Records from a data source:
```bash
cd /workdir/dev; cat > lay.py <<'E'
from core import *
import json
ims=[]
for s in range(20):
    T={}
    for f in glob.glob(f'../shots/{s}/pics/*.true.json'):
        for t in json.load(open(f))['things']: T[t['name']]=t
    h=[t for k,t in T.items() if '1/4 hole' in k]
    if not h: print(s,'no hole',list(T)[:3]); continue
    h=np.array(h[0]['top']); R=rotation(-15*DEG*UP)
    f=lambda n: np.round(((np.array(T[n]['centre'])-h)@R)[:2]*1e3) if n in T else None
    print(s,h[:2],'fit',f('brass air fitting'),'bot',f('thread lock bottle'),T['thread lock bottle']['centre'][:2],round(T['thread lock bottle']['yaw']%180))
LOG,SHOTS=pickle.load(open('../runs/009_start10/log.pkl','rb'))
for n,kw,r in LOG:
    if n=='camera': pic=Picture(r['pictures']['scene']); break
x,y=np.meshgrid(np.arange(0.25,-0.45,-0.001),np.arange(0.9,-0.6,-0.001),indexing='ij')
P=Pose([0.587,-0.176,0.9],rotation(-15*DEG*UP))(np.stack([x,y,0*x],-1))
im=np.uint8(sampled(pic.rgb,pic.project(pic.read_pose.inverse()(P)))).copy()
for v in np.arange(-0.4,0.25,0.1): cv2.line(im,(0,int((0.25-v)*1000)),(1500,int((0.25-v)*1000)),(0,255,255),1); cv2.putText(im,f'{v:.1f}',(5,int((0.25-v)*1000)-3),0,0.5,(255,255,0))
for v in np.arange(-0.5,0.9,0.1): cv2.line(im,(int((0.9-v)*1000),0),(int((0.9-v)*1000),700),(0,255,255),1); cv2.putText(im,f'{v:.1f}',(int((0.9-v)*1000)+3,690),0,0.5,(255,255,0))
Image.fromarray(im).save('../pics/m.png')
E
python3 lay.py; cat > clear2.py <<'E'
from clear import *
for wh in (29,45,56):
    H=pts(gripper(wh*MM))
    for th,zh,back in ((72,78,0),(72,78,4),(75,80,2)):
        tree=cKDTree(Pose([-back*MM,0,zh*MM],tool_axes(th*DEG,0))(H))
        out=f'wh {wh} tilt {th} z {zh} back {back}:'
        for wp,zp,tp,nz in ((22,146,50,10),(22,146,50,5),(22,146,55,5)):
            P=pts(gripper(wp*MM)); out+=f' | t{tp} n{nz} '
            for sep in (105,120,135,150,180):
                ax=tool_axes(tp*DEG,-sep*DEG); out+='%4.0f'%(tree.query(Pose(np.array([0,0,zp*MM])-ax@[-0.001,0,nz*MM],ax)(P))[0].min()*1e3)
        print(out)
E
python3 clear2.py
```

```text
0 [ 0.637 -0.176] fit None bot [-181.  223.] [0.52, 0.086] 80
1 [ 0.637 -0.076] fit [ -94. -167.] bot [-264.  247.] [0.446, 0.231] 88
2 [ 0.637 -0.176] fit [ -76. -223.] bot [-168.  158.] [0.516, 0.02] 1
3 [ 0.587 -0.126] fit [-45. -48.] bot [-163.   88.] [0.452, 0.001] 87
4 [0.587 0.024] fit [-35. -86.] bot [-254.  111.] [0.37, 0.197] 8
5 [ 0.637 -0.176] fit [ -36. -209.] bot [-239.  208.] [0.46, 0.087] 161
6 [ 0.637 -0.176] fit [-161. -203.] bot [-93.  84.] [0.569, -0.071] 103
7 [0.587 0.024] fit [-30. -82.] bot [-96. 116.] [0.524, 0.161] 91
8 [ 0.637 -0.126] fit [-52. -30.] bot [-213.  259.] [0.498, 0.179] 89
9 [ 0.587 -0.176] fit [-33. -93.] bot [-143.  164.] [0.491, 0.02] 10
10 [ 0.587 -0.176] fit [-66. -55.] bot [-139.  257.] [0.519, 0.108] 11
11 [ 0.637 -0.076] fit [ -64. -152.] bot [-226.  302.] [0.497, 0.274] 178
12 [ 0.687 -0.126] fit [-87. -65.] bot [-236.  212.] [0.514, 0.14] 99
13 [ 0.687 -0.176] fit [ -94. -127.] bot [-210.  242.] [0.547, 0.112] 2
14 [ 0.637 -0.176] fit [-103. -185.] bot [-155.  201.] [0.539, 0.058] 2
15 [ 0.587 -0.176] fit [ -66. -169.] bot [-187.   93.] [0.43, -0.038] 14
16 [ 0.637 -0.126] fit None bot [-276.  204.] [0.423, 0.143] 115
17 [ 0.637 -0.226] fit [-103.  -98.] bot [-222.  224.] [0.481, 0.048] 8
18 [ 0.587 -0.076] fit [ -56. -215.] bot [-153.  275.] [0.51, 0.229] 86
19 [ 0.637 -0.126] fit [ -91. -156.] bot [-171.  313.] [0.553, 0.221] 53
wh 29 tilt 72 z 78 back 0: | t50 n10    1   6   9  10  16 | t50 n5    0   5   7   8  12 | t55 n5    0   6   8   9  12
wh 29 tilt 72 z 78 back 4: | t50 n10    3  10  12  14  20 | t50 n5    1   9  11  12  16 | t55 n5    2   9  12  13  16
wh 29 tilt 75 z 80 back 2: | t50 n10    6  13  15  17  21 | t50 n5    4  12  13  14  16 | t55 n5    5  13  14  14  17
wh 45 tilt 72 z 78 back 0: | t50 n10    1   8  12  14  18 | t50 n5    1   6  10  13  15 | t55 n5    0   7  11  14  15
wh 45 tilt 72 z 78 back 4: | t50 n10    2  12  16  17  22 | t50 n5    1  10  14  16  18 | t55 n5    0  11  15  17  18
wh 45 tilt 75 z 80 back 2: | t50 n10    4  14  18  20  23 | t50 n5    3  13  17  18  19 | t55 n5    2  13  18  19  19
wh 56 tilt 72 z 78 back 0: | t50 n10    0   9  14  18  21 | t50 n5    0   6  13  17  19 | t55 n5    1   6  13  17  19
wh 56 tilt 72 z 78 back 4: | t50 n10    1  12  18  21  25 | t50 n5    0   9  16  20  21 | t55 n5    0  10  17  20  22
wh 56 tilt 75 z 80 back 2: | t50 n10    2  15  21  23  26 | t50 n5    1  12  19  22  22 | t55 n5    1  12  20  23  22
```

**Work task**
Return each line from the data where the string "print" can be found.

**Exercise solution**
    if not h: print(s,'no hole',list(T)[:3]); continue
    print(s,h[:2],'fit',f('brass air fitting'),'bot',f('thread lock bottle'),T['thread lock bottle']['centre'][:2],round(T['thread lock bottle']['yaw']%180))
        print(out)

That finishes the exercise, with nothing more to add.